A little guy with a little mustache packs up my frozen juice selections in paper bags and even loads them into my car trunk. I head off across the street again, looking carefully for anything that resembles a post office.
Ah ha! There it is around the corner of the shopping center, POW flag flying beneath the stars and stripes and everything. I walk in and get in line. Fortunately, the clerks look like they’re working efficiently and the line’s moving. I hope that the not- so-younger woman behind the counter who looks like she knows what she’s doing will wait on me. Sure enough, she’s the one who gestures me forward as her current customer completes his business.
“I was told to bring this here,” I start, showing her the claim form for the missing computer. Oh, you need to take that through that door there. Right. Thanks.

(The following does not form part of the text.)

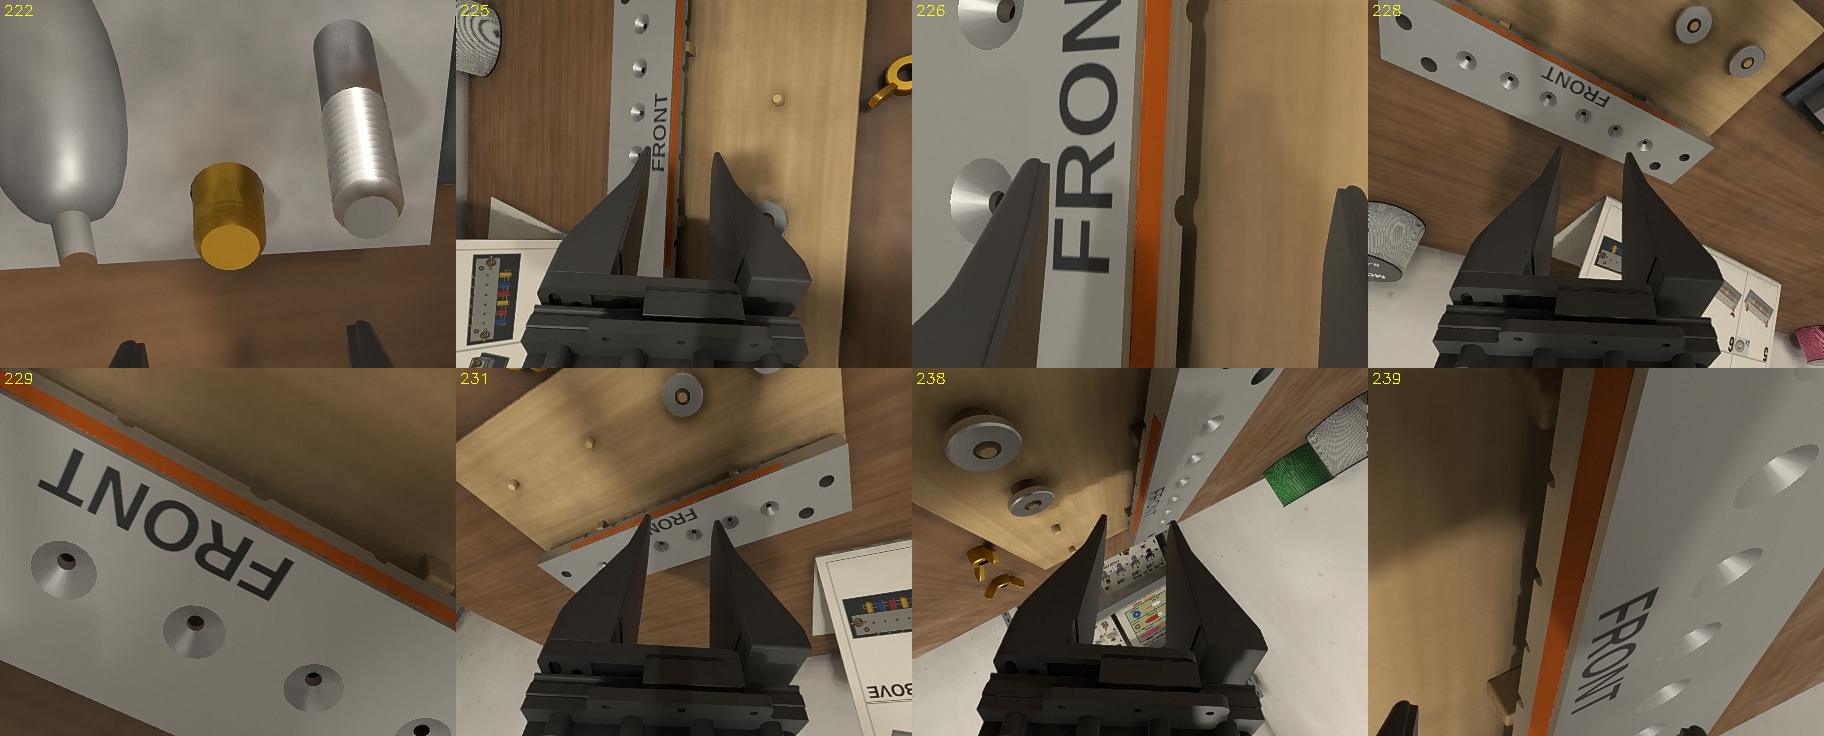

“…but where is my mail? Where can I find it?” I open the door to find a distraught sounding woman arguing with a heavy-set woman behind the counter. “Ma’am, we don’t have your mail. Is this your current address?” Yada yada yada. Looks like this may take a while. I take a seat, wondering why it is that customer service personel are always so surly. I’d probably make a good one.
Heavy-set reaches across her desk toward me in an effort to give Distraught a clue that she’s through talking to her. I hand her my claim form and papers. “You need to take this to the clerks out front,” she hands it back to me.
“But where is my mail? Does all returned mail go back to Dallas?” Distraught isn’t about to give up.
“Uh, they just told me to come in here,” I say.
“What? Who told you that?” Heavy-set demands. Heck if I know. “What did the clerk look like?”
“Uh… older… brown hair maybe?”
“Male or female?”
Heavy-set sighs heavily and gets up to charge toward the door, past Distraught and the blue collar worker who has come in behind me, “Which one?” she demands, opening the door. That first one there. “Hey! HEY! You clerks are supposed to deal with claim forms!” she yells. “Go talk to Barbara Lyons. She deals with that.” Uh, and that one is…?
The first clerk I dealt with gestures me past herself, and I figure Barbara Lyons must be one of the last two clerks in the row. But they’re both busy, so I wait by them, far beyond the WAIT HERE sign where everyone else is standing orderly in line. The second clerk finishes first and draws me forward. “Are you Barbara Lyons?” I inquire.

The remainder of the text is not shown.